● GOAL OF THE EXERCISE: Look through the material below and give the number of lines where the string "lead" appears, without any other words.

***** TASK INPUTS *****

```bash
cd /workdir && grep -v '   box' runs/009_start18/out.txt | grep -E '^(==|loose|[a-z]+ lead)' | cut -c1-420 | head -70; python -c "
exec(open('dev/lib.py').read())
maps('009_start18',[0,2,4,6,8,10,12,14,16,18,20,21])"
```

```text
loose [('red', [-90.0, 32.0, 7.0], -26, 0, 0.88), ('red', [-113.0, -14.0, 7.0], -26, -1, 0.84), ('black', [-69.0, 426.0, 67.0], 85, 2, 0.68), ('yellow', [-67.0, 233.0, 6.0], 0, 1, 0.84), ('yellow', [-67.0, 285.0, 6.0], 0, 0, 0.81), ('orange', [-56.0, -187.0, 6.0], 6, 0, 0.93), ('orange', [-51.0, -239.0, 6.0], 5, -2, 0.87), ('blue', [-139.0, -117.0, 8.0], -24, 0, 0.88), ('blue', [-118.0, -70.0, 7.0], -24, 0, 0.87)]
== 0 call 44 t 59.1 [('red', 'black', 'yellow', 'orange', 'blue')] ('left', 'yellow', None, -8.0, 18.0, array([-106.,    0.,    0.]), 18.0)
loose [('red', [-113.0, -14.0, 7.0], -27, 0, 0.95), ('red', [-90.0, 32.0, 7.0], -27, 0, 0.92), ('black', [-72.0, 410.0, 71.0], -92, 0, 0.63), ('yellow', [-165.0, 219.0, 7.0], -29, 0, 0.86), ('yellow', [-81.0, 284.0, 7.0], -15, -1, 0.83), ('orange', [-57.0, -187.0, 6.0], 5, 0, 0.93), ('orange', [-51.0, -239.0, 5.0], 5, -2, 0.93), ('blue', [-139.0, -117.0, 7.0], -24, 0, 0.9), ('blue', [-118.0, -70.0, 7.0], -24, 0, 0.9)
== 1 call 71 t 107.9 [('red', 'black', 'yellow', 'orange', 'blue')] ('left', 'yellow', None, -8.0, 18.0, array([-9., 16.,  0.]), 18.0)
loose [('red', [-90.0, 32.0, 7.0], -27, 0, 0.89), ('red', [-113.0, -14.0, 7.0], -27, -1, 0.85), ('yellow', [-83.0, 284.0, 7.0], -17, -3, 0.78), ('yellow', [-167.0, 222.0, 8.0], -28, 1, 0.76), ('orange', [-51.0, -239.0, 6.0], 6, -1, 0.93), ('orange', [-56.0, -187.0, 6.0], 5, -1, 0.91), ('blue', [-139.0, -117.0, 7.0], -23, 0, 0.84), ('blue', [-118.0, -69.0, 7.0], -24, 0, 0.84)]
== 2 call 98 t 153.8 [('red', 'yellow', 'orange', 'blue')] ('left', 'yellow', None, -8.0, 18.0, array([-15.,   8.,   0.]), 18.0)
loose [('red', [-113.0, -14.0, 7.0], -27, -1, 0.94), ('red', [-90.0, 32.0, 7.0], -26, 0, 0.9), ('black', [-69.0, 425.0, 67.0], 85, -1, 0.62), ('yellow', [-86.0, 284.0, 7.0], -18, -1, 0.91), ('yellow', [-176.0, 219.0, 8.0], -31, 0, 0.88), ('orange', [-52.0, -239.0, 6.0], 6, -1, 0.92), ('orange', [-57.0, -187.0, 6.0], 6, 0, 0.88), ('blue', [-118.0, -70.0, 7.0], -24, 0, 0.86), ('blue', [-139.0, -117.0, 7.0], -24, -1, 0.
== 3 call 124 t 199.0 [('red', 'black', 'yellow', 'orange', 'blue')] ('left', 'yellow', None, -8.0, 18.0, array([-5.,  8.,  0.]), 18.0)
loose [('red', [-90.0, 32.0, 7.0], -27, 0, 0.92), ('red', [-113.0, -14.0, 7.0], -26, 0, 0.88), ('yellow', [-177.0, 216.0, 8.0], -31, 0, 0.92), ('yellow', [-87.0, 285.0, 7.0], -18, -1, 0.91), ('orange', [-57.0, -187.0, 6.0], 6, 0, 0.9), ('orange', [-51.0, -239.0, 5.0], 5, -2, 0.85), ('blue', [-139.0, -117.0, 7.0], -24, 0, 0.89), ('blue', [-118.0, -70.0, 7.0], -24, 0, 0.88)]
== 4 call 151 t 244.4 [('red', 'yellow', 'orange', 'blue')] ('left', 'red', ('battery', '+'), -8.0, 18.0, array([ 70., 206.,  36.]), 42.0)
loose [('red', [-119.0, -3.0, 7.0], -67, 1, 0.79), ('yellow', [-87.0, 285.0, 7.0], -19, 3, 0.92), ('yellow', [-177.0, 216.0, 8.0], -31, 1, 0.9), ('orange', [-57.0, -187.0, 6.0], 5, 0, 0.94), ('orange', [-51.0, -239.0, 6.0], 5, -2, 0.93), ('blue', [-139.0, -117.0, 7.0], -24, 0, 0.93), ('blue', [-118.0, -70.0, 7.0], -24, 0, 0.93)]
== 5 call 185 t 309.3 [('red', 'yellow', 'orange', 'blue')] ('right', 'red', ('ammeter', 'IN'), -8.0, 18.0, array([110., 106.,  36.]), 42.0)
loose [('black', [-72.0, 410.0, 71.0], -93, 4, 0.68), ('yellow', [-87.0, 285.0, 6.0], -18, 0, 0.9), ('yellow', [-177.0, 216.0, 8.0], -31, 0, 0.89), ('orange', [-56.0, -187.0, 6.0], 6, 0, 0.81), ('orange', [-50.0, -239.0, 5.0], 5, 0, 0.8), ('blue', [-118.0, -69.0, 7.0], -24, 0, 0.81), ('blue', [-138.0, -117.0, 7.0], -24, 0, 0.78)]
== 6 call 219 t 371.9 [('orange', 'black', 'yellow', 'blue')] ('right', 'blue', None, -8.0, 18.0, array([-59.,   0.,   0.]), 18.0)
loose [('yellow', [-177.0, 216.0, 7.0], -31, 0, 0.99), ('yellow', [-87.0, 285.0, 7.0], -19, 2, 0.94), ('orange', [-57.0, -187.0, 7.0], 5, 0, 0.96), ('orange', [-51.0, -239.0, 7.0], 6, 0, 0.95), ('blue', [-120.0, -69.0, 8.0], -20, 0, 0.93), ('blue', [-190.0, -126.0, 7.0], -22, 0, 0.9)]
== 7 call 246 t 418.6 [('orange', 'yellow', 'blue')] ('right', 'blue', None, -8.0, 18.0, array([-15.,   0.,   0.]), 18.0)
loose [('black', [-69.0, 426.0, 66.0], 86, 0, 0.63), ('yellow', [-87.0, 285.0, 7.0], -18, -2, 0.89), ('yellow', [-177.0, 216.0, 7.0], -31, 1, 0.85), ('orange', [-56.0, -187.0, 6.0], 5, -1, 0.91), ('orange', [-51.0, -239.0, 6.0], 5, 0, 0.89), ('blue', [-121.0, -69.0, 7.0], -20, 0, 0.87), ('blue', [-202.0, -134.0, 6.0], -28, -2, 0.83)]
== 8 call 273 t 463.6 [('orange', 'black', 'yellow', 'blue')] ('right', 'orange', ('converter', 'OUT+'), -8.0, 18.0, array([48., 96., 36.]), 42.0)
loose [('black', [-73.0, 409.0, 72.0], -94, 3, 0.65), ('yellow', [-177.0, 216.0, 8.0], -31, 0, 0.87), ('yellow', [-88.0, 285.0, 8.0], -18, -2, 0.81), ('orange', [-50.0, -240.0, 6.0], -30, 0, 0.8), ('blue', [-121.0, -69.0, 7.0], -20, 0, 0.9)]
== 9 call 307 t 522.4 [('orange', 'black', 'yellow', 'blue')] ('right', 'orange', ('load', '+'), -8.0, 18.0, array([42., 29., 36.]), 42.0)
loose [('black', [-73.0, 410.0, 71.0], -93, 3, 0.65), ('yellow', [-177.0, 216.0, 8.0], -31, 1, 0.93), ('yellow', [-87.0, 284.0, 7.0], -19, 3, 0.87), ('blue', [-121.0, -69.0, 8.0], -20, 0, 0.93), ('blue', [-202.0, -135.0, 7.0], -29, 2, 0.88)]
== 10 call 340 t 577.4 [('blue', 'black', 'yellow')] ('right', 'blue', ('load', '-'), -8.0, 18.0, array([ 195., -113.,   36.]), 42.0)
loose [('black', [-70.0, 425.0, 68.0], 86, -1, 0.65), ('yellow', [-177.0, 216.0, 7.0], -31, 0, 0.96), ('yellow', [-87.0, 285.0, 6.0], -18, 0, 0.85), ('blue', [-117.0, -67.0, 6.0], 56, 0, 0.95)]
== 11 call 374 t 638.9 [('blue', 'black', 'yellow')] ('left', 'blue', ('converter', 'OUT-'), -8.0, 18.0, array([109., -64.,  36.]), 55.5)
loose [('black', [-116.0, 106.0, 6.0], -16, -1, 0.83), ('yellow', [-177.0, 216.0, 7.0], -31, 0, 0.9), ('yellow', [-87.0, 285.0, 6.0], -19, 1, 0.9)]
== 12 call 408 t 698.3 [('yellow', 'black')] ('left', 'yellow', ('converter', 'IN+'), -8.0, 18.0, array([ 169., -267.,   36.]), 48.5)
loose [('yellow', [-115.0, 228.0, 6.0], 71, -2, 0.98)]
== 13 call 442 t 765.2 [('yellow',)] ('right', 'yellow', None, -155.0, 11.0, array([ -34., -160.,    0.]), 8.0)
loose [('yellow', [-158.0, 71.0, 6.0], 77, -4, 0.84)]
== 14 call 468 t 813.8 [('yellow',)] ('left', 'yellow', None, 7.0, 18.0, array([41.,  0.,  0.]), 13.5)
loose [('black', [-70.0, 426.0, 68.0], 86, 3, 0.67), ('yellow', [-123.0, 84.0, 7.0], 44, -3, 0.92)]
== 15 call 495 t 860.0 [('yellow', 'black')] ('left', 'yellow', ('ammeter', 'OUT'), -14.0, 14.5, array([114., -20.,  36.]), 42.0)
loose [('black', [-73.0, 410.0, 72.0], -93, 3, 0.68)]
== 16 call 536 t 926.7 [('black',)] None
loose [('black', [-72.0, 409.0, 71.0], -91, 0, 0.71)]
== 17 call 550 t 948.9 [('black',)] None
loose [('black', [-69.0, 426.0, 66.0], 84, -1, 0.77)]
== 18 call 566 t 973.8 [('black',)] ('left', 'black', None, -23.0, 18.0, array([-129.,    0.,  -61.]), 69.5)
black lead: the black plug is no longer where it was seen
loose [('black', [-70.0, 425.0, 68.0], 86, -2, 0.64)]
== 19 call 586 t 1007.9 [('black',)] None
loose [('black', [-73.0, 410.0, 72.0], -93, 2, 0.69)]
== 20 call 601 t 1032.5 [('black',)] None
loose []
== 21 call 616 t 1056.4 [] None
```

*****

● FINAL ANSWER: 2